We invited two experts in across-the-gap thinking, Estée Roodt, an industrial psychologist, and Stuart Stobbs, advertising agency owner, into the BrightRock studio to share their thoughts on the subject with David O’Sullivan. As Estée points out, the great divide between the generations these days, particularly in the workplace, is often by nature a digital divide.
“The Millennials are the generation that has been transformed by technology,” she says. This in turn gives them a special power to transform, by sharing their intuitive understanding of technology with less switched-on generations. “It’s their responsibility to start teaching technology to people who are in managerial positions. It can be very daunting to incorporate new ways.”
At the same time, Boomers and Xers can share their wealth of knowledge and experience with their younger colleagues and employees. But it shouldn’t be a passive relationship, says Stuart, who is in his 40s and works in an advertising studio with many people half his age.
“We have to constantly change,” he says. “We need to keep educating ourselves on what’s new.” But turning an organisation into an active learning environment may not be enough to keep those restless Millennials in their place.

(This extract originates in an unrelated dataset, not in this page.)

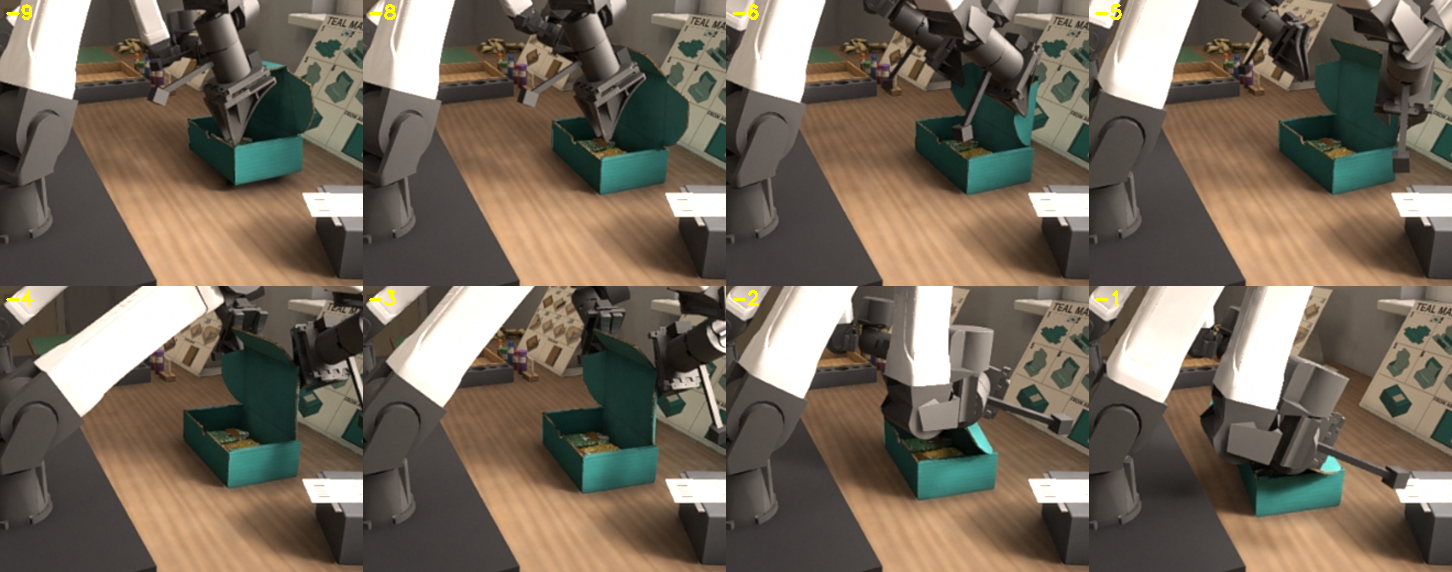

A stereotype of the generation is that they breeze in and out of organisations, unwilling to be pinned down by age-old conventions of loyalty and one-rung-at-a-time career progression.
“Millennials don’t see the fact that they job-hop as being disloyal to the company,” says Estée. “They merely move on to the next experience. You really need to keep them preoccupied in your organisation, or create new opportunities.”
Stuart agrees, albeit with a caveat that cuts to the core of the problem with defining people by the era in which they were born. “Millennials are human too,” he reminds us. So are Boomers, and Xers, and all the other subtypes who get consigned into categories for ease of analysis and marketability.
His solution in the workplace is to encourage interaction by removing, every now and again, the single greatest barrier to getting to know each other better: technology.
Before every meeting, everyone has to put their phone into a box at the door, and leave it there for the duration.
“It’s amazing,” says Stuart. “People look at each other, and talk to each other, and focus.”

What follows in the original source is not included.